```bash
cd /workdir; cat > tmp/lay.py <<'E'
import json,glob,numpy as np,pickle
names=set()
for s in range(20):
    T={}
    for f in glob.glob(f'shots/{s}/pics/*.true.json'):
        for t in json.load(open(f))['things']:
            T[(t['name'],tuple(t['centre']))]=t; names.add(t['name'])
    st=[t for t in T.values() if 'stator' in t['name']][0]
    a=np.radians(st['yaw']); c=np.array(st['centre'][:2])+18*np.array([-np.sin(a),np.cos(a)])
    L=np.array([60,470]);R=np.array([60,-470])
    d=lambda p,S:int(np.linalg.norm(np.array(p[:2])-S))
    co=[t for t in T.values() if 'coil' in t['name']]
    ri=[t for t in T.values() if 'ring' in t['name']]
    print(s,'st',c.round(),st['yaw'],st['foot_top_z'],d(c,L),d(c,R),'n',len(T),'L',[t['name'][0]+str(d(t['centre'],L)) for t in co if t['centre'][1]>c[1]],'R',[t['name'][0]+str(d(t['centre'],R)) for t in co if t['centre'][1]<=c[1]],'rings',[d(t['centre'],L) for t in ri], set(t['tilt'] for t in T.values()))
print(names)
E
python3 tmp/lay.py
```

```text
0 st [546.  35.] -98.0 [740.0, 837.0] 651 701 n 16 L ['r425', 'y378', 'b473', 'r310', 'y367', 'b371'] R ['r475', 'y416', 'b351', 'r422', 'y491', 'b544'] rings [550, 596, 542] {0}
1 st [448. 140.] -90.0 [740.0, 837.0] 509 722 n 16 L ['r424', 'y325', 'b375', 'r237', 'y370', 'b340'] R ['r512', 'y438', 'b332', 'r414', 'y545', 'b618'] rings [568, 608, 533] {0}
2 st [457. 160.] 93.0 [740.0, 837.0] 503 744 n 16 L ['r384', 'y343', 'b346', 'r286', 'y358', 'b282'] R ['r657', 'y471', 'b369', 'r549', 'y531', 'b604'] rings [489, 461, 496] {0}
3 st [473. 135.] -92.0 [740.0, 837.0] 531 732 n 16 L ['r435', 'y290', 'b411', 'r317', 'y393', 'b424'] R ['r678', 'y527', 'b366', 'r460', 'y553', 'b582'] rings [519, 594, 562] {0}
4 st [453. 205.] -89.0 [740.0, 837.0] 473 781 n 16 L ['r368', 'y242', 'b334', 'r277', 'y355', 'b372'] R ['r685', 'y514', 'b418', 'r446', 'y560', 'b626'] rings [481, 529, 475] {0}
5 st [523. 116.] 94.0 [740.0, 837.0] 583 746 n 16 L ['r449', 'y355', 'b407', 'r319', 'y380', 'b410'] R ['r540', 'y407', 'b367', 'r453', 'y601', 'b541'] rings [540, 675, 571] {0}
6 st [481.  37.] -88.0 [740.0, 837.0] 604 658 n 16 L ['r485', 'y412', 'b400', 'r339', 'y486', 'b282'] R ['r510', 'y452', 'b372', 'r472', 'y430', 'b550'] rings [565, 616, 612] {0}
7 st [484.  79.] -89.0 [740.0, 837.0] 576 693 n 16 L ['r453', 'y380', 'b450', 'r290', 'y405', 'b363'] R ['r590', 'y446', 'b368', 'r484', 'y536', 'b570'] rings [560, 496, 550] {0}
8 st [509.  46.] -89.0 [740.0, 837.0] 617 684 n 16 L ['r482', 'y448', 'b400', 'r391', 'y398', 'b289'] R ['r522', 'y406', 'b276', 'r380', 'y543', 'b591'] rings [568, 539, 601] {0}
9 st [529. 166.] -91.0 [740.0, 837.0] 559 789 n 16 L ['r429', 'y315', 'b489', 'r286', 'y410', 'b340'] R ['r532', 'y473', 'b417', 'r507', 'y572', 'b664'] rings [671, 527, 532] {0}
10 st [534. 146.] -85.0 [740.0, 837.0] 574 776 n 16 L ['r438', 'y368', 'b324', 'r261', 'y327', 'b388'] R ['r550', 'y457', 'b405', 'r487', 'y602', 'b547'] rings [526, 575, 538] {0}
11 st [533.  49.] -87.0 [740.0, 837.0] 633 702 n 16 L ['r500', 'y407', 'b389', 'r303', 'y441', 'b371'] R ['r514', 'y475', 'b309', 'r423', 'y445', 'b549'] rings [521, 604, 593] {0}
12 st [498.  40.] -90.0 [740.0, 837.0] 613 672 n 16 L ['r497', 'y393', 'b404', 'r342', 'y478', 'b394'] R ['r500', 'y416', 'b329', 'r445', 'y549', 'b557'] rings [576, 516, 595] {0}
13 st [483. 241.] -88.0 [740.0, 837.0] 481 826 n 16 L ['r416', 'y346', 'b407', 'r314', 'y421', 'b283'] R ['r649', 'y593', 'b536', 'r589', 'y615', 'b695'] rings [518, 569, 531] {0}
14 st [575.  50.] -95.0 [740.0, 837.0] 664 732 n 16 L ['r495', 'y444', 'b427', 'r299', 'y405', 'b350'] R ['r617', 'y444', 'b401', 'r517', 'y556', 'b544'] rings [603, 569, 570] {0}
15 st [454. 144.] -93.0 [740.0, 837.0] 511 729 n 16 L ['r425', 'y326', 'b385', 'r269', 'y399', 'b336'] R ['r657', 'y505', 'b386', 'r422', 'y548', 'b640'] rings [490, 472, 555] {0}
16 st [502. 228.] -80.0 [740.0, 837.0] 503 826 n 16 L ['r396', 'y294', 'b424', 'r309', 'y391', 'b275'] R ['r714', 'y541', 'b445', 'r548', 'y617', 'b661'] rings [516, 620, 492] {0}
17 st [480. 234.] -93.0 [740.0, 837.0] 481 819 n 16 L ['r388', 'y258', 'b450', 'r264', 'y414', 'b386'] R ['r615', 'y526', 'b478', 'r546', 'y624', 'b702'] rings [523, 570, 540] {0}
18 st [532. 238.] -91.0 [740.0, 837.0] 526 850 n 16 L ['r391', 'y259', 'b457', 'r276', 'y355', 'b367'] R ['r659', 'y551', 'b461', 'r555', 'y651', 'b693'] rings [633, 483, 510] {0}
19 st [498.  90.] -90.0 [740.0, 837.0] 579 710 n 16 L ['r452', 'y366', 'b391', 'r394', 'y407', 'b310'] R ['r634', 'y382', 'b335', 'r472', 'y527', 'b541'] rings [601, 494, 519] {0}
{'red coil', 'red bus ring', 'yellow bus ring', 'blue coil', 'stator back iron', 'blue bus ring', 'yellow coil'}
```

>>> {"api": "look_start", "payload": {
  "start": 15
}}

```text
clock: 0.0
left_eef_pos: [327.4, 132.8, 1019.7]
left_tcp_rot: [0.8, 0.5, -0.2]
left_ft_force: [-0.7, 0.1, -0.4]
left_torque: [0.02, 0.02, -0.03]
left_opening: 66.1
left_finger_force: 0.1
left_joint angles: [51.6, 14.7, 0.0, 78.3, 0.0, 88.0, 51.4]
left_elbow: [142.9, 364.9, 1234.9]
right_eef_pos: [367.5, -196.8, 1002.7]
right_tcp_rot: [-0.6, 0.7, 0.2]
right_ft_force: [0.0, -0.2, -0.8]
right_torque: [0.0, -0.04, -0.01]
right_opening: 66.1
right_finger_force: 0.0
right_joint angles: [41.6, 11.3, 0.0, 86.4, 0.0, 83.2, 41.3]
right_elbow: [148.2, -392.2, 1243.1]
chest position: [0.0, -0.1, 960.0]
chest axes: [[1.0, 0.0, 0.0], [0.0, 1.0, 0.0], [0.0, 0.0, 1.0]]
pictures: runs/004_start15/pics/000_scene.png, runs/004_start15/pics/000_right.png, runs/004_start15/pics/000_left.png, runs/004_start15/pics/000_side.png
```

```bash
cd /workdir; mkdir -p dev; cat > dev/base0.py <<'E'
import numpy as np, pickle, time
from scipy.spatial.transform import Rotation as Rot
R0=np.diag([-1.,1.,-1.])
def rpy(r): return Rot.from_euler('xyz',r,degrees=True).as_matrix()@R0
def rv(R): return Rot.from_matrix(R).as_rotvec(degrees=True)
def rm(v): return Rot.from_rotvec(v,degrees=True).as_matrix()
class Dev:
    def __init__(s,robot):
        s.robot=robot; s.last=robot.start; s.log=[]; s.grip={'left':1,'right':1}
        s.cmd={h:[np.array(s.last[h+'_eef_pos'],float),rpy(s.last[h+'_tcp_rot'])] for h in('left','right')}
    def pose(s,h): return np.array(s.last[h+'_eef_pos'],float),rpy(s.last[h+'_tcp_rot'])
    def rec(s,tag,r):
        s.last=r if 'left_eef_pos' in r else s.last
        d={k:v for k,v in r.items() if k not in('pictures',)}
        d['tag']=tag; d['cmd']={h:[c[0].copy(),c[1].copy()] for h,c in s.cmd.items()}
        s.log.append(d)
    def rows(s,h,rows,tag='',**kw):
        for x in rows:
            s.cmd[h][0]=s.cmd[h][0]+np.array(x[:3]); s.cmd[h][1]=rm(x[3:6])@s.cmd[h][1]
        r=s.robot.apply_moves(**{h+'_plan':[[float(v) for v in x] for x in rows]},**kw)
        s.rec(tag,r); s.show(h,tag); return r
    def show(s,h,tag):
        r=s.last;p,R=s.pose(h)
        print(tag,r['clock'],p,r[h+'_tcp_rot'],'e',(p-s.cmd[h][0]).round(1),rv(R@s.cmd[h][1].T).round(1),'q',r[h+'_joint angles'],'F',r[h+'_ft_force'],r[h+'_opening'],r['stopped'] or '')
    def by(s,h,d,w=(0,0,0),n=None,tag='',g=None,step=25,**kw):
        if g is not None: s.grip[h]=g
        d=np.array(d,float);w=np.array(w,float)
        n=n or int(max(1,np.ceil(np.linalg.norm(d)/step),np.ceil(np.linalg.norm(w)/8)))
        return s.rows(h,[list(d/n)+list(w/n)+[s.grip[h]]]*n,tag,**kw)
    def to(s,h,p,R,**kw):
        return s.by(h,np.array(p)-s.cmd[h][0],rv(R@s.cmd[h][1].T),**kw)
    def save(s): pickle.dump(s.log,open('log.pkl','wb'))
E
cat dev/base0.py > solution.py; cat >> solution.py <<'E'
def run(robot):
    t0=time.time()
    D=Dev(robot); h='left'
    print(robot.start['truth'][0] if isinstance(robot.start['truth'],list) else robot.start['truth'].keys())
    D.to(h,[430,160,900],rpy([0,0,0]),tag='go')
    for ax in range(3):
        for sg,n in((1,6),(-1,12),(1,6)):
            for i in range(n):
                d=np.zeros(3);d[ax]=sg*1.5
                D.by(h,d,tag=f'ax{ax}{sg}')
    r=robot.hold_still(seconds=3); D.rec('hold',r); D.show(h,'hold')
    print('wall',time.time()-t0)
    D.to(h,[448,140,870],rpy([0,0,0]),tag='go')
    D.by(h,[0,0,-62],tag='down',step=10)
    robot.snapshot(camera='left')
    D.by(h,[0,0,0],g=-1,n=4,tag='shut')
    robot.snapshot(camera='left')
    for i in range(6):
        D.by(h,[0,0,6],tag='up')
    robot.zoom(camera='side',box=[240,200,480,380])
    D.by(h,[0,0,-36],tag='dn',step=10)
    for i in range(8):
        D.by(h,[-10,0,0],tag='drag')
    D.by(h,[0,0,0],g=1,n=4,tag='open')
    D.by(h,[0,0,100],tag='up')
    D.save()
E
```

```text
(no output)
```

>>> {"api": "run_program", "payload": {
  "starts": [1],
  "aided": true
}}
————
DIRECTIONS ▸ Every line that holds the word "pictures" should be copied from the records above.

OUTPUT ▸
pictures: runs/004_start15/pics/000_scene.png, runs/004_start15/pics/000_right.png, runs/004_start15/pics/000_left.png, runs/004_start15/pics/000_side.png
        d={k:v for k,v in r.items() if k not in('pictures',)}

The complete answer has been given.